Not in coin—though God knew he’d paid plenty of that—but in blood. The merchant in Karez had been skittish, his eyes darting to the shadows as he unrolled the brittle parchment. "They say the city drinks men," he’d whispered. "That the sands hide more than gold."
Victor had laughed, slapped down his money, and left.
Now, standing at the cliff’s edge, he wondered if the fool had been right.
He pulled the map from his coat, the wind tugging at its edges. The ink was faded, the landmarks cryptic, but one symbol stood clear—a jagged cleft in the rock, marked with the sigil of a scorpion. The entrance.
His eyes scanned the basin below.
There.
A shadow at the base of the cliff, too straight to be natural. A crevice.
Victor grinned.
Then the wind shifted—and he smelled smoke.
Campfire.
Close.
Victor dropped flat against the dune, his hand going to his revolver. Slowly, he peered over the ridge.
A half-mile west, nestled between two crumbling rock formations, a fire flickered. Figures moved around it—four, maybe five. One stood apart, tall and lean, her dark hair tied back. Even at this distance, Victor recognized the way she carried herself.
Elena Vasquez.
Damn it.
She’d beaten him here.
Or followed him.
Didn’t matter. What mattered was that if she’d found the entrance before him, the traps would already be sprung, the treasures picked clean.

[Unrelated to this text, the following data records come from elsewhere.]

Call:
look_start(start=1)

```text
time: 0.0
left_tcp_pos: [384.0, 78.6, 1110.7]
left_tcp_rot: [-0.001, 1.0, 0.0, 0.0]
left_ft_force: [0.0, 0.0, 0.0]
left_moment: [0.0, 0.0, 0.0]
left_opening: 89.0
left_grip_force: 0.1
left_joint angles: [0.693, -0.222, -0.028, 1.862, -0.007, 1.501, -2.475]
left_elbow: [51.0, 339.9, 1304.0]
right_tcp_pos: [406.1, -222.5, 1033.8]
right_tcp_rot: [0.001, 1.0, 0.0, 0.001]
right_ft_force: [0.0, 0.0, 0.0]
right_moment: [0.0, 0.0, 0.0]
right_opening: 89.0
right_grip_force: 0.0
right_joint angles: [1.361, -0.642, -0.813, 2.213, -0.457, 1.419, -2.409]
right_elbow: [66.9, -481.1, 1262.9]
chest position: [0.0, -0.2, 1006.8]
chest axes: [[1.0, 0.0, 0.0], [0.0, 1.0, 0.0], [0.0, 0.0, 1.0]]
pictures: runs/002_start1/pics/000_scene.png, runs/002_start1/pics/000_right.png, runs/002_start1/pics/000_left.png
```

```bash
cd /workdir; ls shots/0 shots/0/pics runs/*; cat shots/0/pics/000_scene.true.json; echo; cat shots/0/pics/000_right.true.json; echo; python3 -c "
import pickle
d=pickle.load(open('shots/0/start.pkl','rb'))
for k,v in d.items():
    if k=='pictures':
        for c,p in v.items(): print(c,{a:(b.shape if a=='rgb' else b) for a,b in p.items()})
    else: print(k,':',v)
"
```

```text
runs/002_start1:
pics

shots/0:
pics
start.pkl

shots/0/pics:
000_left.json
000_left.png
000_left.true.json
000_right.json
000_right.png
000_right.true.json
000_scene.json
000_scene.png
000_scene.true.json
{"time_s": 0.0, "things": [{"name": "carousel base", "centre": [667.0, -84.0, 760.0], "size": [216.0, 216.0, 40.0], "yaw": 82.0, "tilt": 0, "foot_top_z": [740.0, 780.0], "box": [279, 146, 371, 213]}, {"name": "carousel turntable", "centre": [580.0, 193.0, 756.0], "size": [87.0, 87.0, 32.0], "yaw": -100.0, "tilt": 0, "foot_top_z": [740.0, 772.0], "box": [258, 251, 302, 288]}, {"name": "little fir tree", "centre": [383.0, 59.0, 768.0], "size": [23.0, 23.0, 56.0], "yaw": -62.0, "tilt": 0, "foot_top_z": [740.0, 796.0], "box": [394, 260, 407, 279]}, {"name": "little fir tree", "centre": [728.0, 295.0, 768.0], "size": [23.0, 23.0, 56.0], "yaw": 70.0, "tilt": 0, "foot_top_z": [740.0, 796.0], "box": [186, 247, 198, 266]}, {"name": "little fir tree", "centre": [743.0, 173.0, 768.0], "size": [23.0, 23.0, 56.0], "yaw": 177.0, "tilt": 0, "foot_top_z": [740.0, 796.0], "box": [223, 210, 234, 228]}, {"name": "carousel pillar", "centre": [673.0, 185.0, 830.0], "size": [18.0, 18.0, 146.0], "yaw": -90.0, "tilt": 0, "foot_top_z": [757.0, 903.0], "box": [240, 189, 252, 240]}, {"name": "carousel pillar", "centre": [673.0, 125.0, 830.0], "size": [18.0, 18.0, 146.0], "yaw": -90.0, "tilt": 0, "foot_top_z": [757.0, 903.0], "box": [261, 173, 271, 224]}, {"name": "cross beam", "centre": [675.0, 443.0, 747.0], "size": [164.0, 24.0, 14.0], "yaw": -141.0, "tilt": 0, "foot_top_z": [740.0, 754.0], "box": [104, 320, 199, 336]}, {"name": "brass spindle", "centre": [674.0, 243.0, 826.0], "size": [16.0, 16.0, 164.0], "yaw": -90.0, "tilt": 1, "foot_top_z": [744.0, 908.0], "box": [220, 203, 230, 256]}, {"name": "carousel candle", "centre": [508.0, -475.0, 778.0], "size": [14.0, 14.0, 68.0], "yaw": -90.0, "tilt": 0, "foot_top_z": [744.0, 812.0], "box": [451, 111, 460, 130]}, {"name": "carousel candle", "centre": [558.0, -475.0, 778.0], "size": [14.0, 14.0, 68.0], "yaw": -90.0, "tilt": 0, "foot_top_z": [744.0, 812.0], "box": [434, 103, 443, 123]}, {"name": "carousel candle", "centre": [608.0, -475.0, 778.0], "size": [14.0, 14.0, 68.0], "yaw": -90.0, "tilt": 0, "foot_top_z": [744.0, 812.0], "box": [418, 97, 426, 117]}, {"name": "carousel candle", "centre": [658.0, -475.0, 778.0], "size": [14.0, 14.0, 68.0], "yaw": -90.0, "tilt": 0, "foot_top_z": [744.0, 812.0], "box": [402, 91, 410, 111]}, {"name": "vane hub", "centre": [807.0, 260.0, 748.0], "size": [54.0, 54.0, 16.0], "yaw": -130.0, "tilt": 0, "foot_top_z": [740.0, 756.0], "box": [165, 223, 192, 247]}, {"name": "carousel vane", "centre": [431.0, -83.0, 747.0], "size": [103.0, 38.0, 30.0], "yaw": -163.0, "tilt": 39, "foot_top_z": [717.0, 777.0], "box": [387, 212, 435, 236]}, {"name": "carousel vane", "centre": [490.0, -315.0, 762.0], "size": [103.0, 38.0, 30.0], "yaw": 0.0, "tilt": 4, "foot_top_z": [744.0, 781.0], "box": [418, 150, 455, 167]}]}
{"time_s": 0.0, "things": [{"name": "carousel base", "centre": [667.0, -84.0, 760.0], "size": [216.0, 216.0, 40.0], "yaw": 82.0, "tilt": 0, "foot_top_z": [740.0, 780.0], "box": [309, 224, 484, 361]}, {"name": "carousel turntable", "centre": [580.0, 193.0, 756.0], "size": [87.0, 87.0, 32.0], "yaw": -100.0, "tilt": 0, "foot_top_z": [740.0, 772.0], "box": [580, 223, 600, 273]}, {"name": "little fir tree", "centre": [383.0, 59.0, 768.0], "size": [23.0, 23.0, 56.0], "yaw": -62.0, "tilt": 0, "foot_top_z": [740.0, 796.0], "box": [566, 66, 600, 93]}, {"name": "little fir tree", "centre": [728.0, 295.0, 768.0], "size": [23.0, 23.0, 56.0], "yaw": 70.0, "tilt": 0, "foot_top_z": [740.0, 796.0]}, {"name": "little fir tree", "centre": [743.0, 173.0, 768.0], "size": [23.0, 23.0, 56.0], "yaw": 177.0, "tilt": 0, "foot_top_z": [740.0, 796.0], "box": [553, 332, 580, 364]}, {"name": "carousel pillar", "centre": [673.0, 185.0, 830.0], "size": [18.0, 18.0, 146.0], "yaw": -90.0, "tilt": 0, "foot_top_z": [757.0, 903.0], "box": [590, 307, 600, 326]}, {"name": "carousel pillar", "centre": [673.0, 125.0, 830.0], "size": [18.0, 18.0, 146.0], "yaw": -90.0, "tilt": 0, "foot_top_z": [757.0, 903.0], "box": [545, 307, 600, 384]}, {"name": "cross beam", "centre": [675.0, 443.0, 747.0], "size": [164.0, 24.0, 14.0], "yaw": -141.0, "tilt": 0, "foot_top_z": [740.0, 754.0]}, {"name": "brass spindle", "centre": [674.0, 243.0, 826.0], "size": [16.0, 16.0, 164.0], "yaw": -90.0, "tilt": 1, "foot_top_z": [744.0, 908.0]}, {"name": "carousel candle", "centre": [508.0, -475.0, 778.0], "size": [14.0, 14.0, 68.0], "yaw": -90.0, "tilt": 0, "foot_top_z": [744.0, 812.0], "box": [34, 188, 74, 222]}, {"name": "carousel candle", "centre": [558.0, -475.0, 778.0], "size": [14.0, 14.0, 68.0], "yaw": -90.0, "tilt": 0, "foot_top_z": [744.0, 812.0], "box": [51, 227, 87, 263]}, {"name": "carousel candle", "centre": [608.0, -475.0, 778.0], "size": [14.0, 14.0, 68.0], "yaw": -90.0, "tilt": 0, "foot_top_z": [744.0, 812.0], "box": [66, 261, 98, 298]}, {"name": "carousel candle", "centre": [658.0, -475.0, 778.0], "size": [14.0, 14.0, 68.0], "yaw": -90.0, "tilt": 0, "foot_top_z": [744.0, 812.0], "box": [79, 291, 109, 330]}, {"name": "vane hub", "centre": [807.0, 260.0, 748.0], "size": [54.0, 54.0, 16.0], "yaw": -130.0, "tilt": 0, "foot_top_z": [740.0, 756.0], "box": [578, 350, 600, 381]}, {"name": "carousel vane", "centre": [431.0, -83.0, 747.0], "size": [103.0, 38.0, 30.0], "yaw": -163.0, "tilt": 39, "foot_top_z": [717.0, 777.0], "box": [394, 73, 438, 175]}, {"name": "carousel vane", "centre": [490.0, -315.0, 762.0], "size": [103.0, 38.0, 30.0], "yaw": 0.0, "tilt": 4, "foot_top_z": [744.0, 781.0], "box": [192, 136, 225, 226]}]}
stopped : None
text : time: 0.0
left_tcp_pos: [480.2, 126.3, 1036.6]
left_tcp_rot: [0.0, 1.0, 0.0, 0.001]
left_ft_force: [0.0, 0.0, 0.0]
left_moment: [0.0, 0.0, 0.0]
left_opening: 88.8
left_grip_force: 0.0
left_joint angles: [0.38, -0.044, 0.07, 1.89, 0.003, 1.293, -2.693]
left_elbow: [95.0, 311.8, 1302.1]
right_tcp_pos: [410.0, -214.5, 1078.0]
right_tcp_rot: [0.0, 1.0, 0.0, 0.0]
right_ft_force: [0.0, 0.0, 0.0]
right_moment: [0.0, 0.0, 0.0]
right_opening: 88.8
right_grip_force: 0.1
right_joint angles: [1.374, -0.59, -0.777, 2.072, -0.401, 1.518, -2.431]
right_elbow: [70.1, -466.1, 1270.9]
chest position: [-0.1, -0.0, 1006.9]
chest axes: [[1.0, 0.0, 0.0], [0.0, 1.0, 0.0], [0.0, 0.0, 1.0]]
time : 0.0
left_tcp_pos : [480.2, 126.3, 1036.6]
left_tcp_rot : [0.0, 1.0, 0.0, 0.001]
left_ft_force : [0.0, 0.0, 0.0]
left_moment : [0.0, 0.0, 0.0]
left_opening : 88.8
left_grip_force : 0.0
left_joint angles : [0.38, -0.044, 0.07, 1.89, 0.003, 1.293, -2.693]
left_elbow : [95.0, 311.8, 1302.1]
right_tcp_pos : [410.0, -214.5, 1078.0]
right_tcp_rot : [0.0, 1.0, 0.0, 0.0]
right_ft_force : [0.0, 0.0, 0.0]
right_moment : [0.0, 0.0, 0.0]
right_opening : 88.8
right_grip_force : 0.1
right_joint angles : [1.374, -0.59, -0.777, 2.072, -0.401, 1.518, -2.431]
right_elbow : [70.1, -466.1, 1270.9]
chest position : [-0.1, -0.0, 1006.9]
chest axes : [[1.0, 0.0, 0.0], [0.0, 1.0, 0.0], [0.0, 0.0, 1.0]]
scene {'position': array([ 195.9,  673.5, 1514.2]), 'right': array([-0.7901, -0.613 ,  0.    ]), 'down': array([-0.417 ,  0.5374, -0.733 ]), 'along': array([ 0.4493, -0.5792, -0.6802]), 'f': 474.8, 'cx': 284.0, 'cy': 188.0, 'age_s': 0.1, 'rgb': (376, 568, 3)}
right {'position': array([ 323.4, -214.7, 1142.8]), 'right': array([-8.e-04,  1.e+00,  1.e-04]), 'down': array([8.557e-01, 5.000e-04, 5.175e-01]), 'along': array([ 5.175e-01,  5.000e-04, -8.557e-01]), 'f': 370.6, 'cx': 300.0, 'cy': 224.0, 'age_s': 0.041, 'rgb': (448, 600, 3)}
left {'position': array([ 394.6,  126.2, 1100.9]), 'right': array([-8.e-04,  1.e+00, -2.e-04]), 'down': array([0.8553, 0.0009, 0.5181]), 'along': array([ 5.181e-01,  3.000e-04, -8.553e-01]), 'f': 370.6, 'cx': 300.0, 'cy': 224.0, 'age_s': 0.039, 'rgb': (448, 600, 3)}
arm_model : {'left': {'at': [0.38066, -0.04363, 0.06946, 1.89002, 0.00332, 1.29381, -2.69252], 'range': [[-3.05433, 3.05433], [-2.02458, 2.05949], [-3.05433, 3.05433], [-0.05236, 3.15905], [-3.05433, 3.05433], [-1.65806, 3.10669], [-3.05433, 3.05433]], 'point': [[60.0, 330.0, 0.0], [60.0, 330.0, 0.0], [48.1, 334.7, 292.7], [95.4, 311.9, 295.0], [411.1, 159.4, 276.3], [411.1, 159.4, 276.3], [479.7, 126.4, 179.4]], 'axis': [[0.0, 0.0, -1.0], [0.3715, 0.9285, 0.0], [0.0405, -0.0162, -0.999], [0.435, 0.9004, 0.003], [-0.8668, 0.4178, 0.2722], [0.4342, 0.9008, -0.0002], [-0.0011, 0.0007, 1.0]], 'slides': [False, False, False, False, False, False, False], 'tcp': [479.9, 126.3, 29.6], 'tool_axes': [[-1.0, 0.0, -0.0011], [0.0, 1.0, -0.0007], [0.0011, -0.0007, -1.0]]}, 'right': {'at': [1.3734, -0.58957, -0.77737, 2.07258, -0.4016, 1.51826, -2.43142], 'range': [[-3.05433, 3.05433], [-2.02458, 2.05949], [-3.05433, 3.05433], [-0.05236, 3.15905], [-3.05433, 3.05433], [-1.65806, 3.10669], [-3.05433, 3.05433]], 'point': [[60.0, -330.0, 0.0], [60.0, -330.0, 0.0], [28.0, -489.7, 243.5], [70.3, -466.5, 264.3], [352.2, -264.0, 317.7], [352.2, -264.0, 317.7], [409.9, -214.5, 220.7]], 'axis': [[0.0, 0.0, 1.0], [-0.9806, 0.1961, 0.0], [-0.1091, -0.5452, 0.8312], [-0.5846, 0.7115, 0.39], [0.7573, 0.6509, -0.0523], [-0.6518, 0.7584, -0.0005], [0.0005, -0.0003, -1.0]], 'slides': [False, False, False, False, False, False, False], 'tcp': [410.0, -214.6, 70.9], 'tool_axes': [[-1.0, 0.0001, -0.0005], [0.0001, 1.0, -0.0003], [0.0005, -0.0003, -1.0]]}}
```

Victor’s jaw tightened. He could slip past them, reach the crevice first—
A hand clamped over his mouth.
Victor twisted, his knife flashing up—
And froze.
The man holding him was a ghost.
Or at least looked like one. His skin was leathery, his beard matted with dust, his eyes sunken and wild. But the blade at Victor’s throat was very real.
"You walk toward death," the man rasped in a language Victor hadn’t heard in years—the old tongue of the desert nomads.
Victor stayed still. "You know this place?"
The man’s grip tightened. "Al’Kareth is not for thieves."
"I’m no thief."
A dry chuckle. "All men who seek the Jewel are thieves. Or fools."
Beyond them, a shout echoed from Elena’s camp. They’d been spotted.
The old man’s eyes flicked toward the sound—and Victor struck.
A twist, a slam of his elbow, and the knife grazed his neck as he broke free. The old man staggered but didn’t fall. Instead, he bared broken teeth in something like a smile.
"Quick. Good. You’ll need it."
Then he turned and vanished into the dunes, as if the desert had swallowed him whole.
Victor didn’t have time to wonder. Shouts rose from the camp. A gunshot cracked, the bullet kicking up sand near his feet.
He ran.
Not toward the crevice—not yet. Elena’s crew would expect that. Instead, he veered east, toward a jumble of boulders. Another shot rang out, closer.
He dove behind cover, his heart hammering.
Think. "Think.
The old man had known the city’s name. Known its dangers.
And he’d let Victor go.
Why?
The answer came as the wind shifted again, carrying not just the scent of smoke, but something else—something foul.
Rot.
Victor’s stomach turned. He’d smelled that stench before, in the war, in the tombs of dead kings.
Death wasn’t just waiting in Al’Kareth.
It was already here.
A shadow moved at the edge of his vision. He spun—
And saw it.
A figure, draped in tattered cloth, standing atop a dune. Watching.
No. Not standing.
"Floating."
Victor’s blood went cold.
The figure raised a skeletal hand—and pointed straight at him.
Then the sand beneath it *shifted*, and it was gone.
Victor didn’t believe in ghosts.
But he believed in staying alive.
Another gunshot. Elena’s voice, sharp with command. "Find him!"
Victor made his decision.
He bolted from the rocks, not toward the crevice, not toward safety—but straight into the open desert, where the dunes rose like waves. Let Elena think he was fleeing. Let her waste time chasing him.
Because the old man had been right.
Al’Kareth wasn’t for thieves.
And if Victor wanted its secrets, he’d have to be something else.
Something smarter.
Something "hungrier."
As the sun finally broke over the horizon, painting the sands in blood-red light, Victor Kane ran—and the desert ran with him.